On Friday 03 Nov 2006 16:39, Leonard Ritter wrote:
what is required here to solve the problem is to
simply take the vst
headers and write a new implementation that is binary compatible. these
headers can be used for hosts.
The difficulty is that the VST SDK licensing agreement expressly forbids this.
You could argue for hours about the scope and enforceability of its
no-reverse-engineering clause, but I don't think it would be proper to just
ignore it. The header would presumably have to be reimplemented by someone
who had not agreed to the agreement, i.e. had never obtained the SDK.
I think it would probably be fine for one developer who had agreed to the SDK
license to implement and publish an open source (BSD or similar) VST host, as
source and binary but omitting the VST SDK headers, that loaded an arbitrary
plugin and printed out information about the protocol codes it was sending
and receiving, for the purposes of debugging it with third-party plugins.

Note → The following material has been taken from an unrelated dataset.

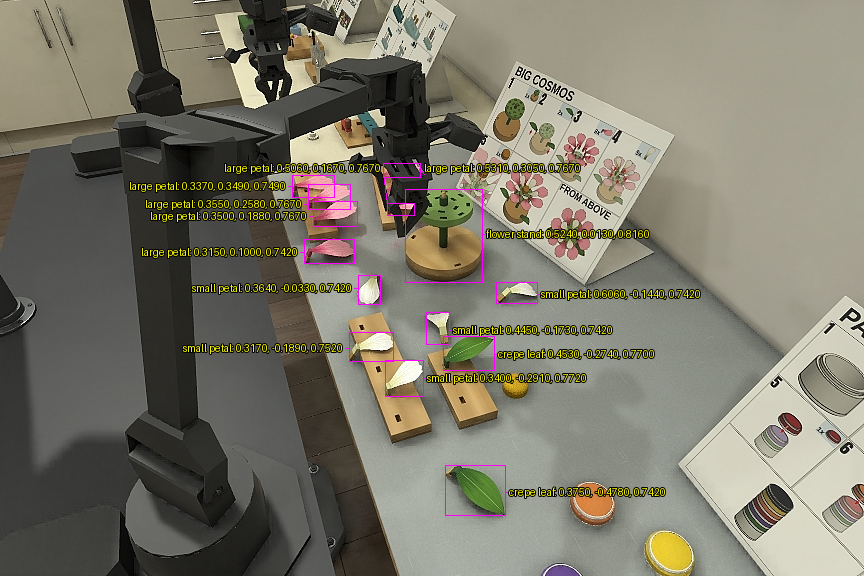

And then it would probably be fine for another developer who had never
downloaded the SDK to independently take that host and work out what would
need to be filled in to make it compile and run (i.e. resynthesise the SDK
headers based on the "spec" that is the working host). If those two things
independently came to pass, the result would presumably be an unencumbered
(if partial) API.
Not that I really know what I'm talking about, especially in legal terms.